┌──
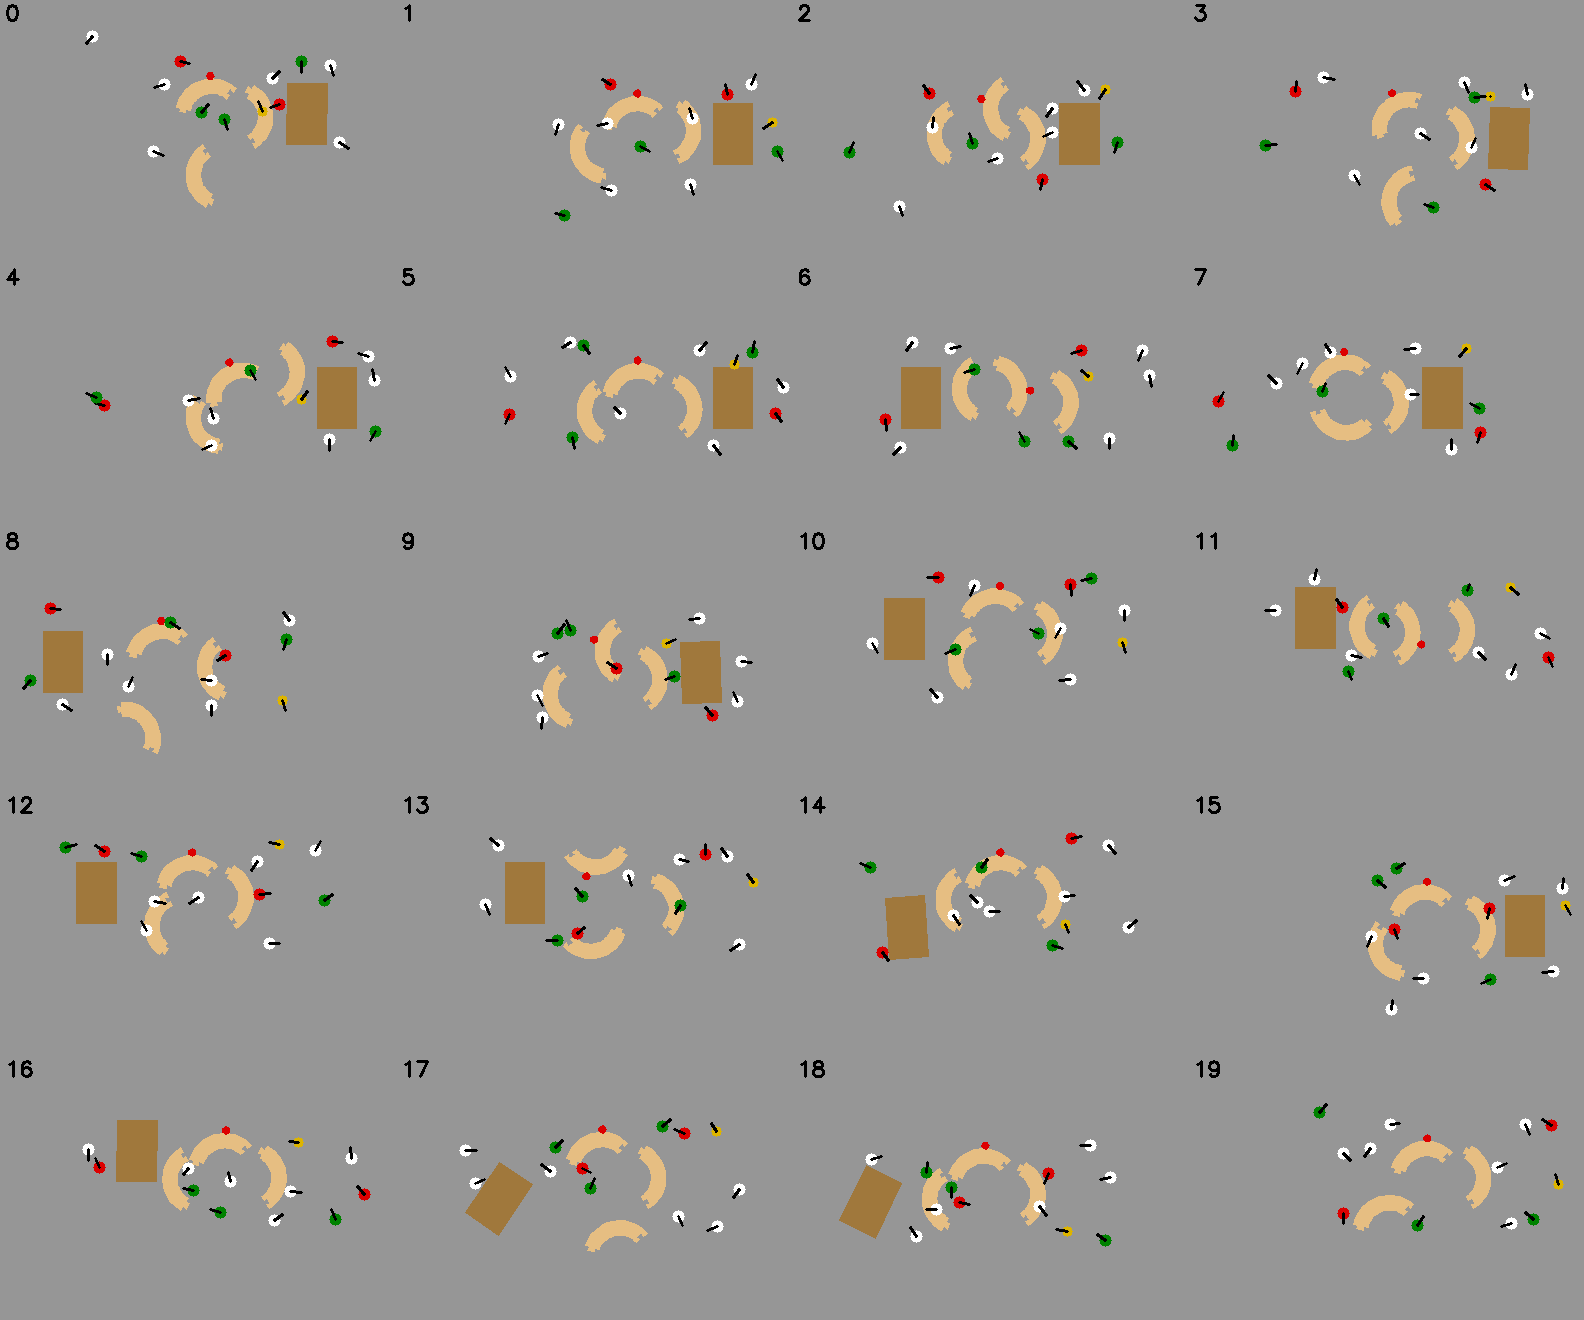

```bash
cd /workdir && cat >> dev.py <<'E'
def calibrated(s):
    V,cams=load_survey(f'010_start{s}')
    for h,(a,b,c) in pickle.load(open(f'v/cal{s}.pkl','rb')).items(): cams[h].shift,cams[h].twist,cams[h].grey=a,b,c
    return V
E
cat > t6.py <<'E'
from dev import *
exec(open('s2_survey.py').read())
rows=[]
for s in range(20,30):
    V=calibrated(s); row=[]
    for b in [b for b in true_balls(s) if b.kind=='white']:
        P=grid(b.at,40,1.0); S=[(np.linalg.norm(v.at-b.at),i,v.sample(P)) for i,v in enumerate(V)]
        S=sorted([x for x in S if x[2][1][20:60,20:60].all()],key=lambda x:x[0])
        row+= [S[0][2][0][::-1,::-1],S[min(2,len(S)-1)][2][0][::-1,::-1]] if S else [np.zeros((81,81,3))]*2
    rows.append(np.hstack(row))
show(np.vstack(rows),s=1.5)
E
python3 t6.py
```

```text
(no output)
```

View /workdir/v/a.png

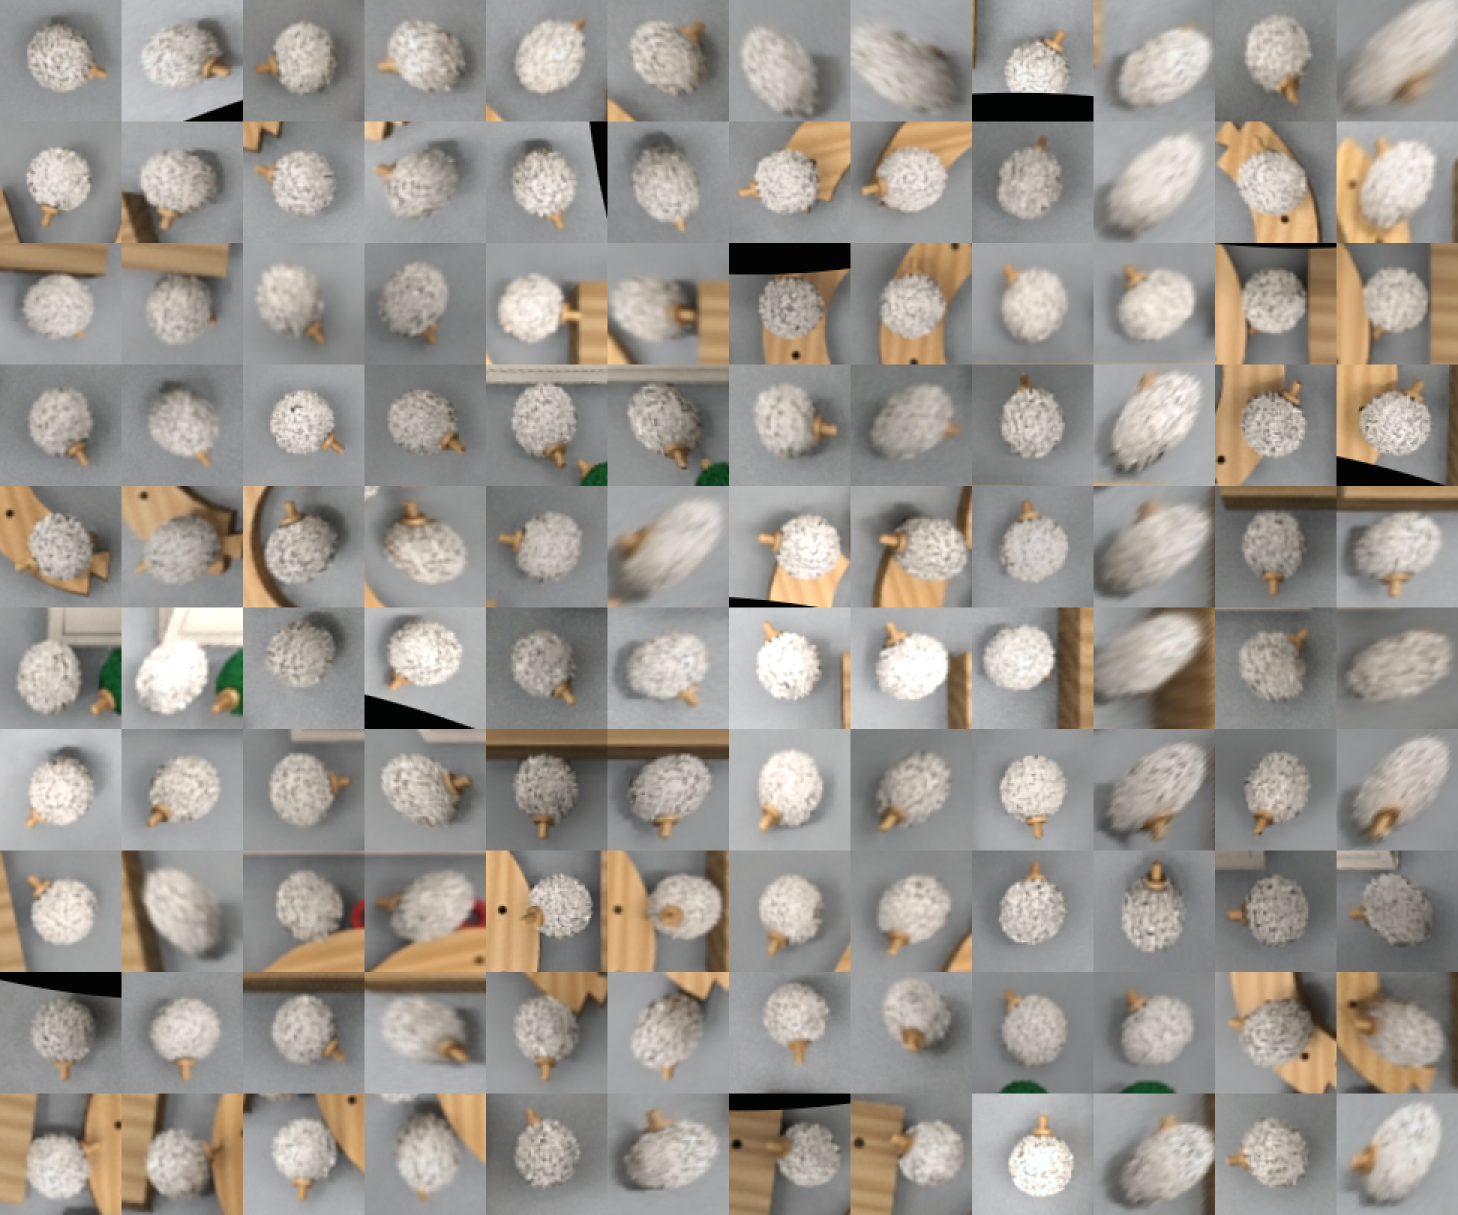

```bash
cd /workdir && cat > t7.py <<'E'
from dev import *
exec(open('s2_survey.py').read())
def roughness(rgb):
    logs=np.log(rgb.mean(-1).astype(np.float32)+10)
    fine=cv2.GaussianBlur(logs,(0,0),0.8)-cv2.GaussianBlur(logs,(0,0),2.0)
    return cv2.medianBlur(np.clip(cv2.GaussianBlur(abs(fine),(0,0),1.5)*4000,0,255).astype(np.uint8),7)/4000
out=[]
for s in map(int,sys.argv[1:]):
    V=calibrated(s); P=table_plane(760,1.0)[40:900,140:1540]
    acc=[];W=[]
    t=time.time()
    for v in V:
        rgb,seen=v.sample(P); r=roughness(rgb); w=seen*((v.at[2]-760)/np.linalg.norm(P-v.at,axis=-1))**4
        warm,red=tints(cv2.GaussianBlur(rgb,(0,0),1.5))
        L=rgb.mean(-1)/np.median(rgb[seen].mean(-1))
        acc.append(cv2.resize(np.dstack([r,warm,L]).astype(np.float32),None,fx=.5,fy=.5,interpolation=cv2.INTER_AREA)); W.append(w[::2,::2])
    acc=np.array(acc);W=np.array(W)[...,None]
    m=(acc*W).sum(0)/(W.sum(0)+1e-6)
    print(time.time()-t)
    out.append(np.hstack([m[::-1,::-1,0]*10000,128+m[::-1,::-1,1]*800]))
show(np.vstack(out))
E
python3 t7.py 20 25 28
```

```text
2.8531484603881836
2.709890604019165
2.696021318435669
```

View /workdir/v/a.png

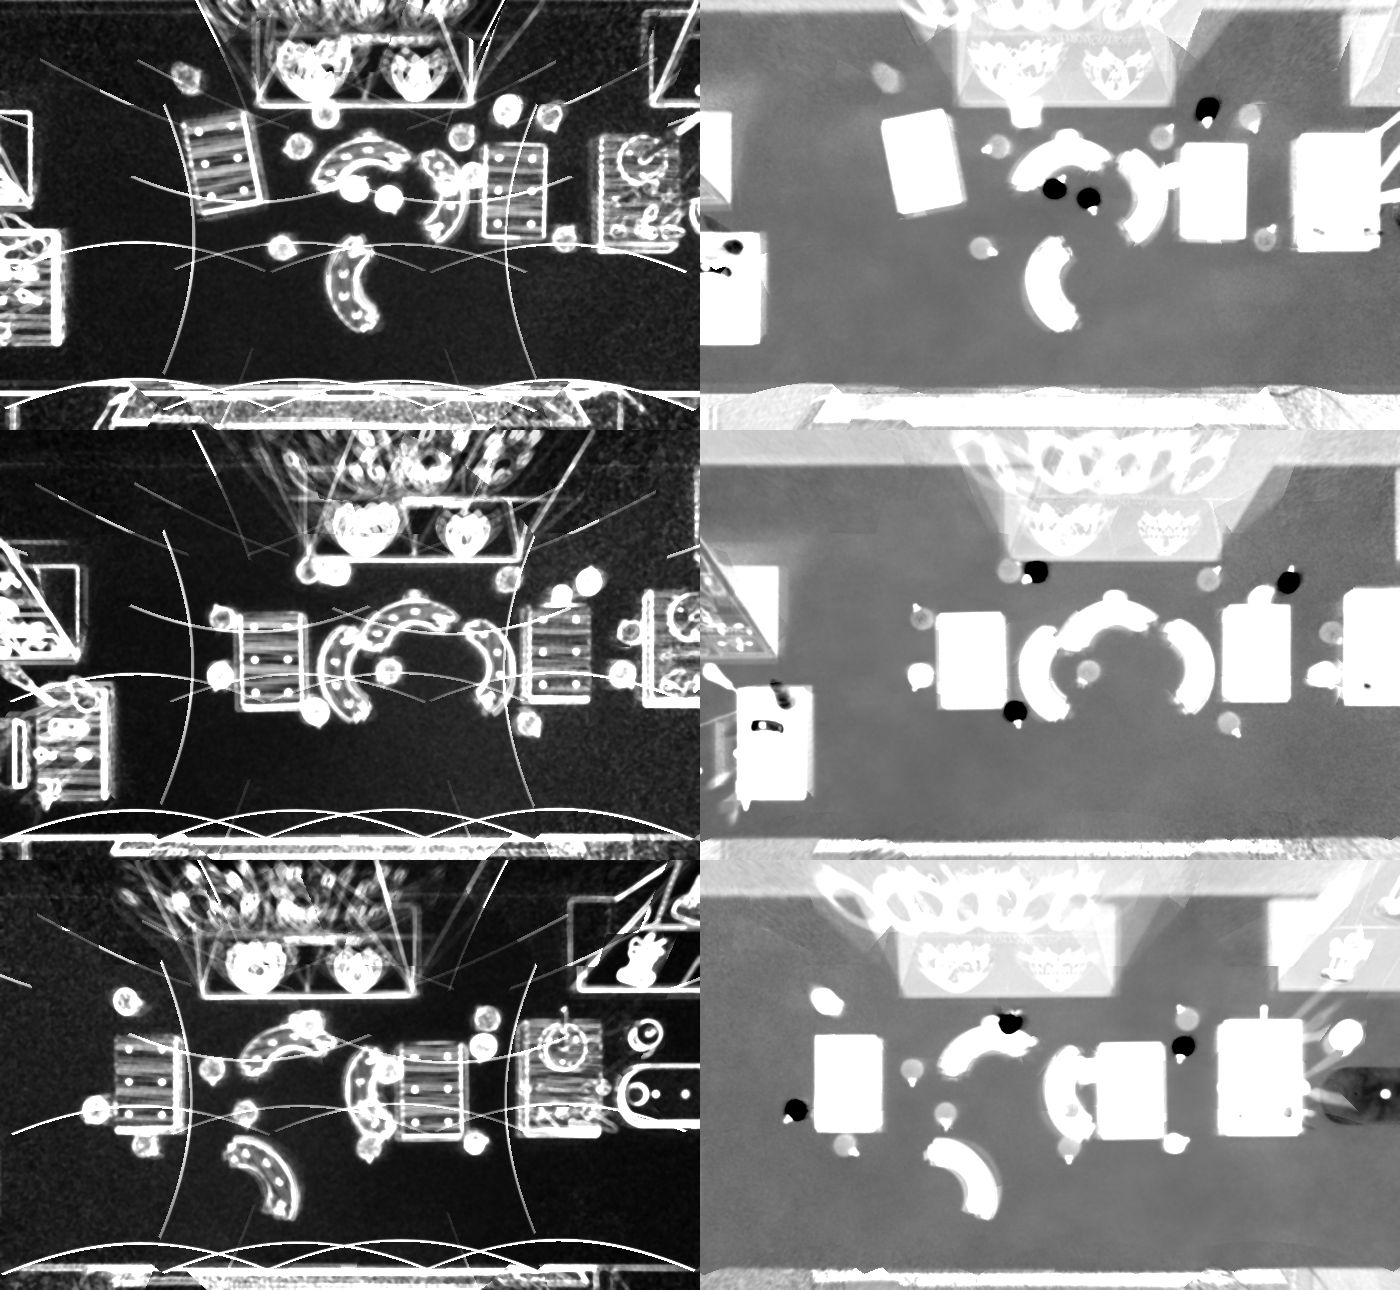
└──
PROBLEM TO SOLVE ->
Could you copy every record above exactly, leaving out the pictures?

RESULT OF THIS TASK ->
```bash
cd /workdir && cat >> dev.py <<'E'
def calibrated(s):
    V,cams=load_survey(f'010_start{s}')
    for h,(a,b,c) in pickle.load(open(f'v/cal{s}.pkl','rb')).items(): cams[h].shift,cams[h].twist,cams[h].grey=a,b,c
    return V
E
cat > t6.py <<'E'
from dev import *
exec(open('s2_survey.py').read())
rows=[]
for s in range(20,30):
    V=calibrated(s); row=[]
    for b in [b for b in true_balls(s) if b.kind=='white']:
        P=grid(b.at,40,1.0); S=[(np.linalg.norm(v.at-b.at),i,v.sample(P)) for i,v in enumerate(V)]
        S=sorted([x for x in S if x[2][1][20:60,20:60].all()],key=lambda x:x[0])
        row+= [S[0][2][0][::-1,::-1],S[min(2,len(S)-1)][2][0][::-1,::-1]] if S else [np.zeros((81,81,3))]*2
    rows.append(np.hstack(row))
show(np.vstack(rows),s=1.5)
E
python3 t6.py
```

```text
(no output)
```

View /workdir/v/a.png


```bash
cd /workdir && cat > t7.py <<'E'
from dev import *
exec(open('s2_survey.py').read())
def roughness(rgb):
    logs=np.log(rgb.mean(-1).astype(np.float32)+10)
    fine=cv2.GaussianBlur(logs,(0,0),0.8)-cv2.GaussianBlur(logs,(0,0),2.0)
    return cv2.medianBlur(np.clip(cv2.GaussianBlur(abs(fine),(0,0),1.5)*4000,0,255).astype(np.uint8),7)/4000
out=[]
for s in map(int,sys.argv[1:]):
    V=calibrated(s); P=table_plane(760,1.0)[40:900,140:1540]
    acc=[];W=[]
    t=time.time()
    for v in V:
        rgb,seen=v.sample(P); r=roughness(rgb); w=seen*((v.at[2]-760)/np.linalg.norm(P-v.at,axis=-1))**4
        warm,red=tints(cv2.GaussianBlur(rgb,(0,0),1.5))
        L=rgb.mean(-1)/np.median(rgb[seen].mean(-1))
        acc.append(cv2.resize(np.dstack([r,warm,L]).astype(np.float32),None,fx=.5,fy=.5,interpolation=cv2.INTER_AREA)); W.append(w[::2,::2])
    acc=np.array(acc);W=np.array(W)[...,None]
    m=(acc*W).sum(0)/(W.sum(0)+1e-6)
    print(time.time()-t)
    out.append(np.hstack([m[::-1,::-1,0]*10000,128+m[::-1,::-1,1]*800]))
show(np.vstack(out))
E
python3 t7.py 20 25 28
```

```text
2.8531484603881836
2.709890604019165
2.696021318435669
```

View /workdir/v/a.png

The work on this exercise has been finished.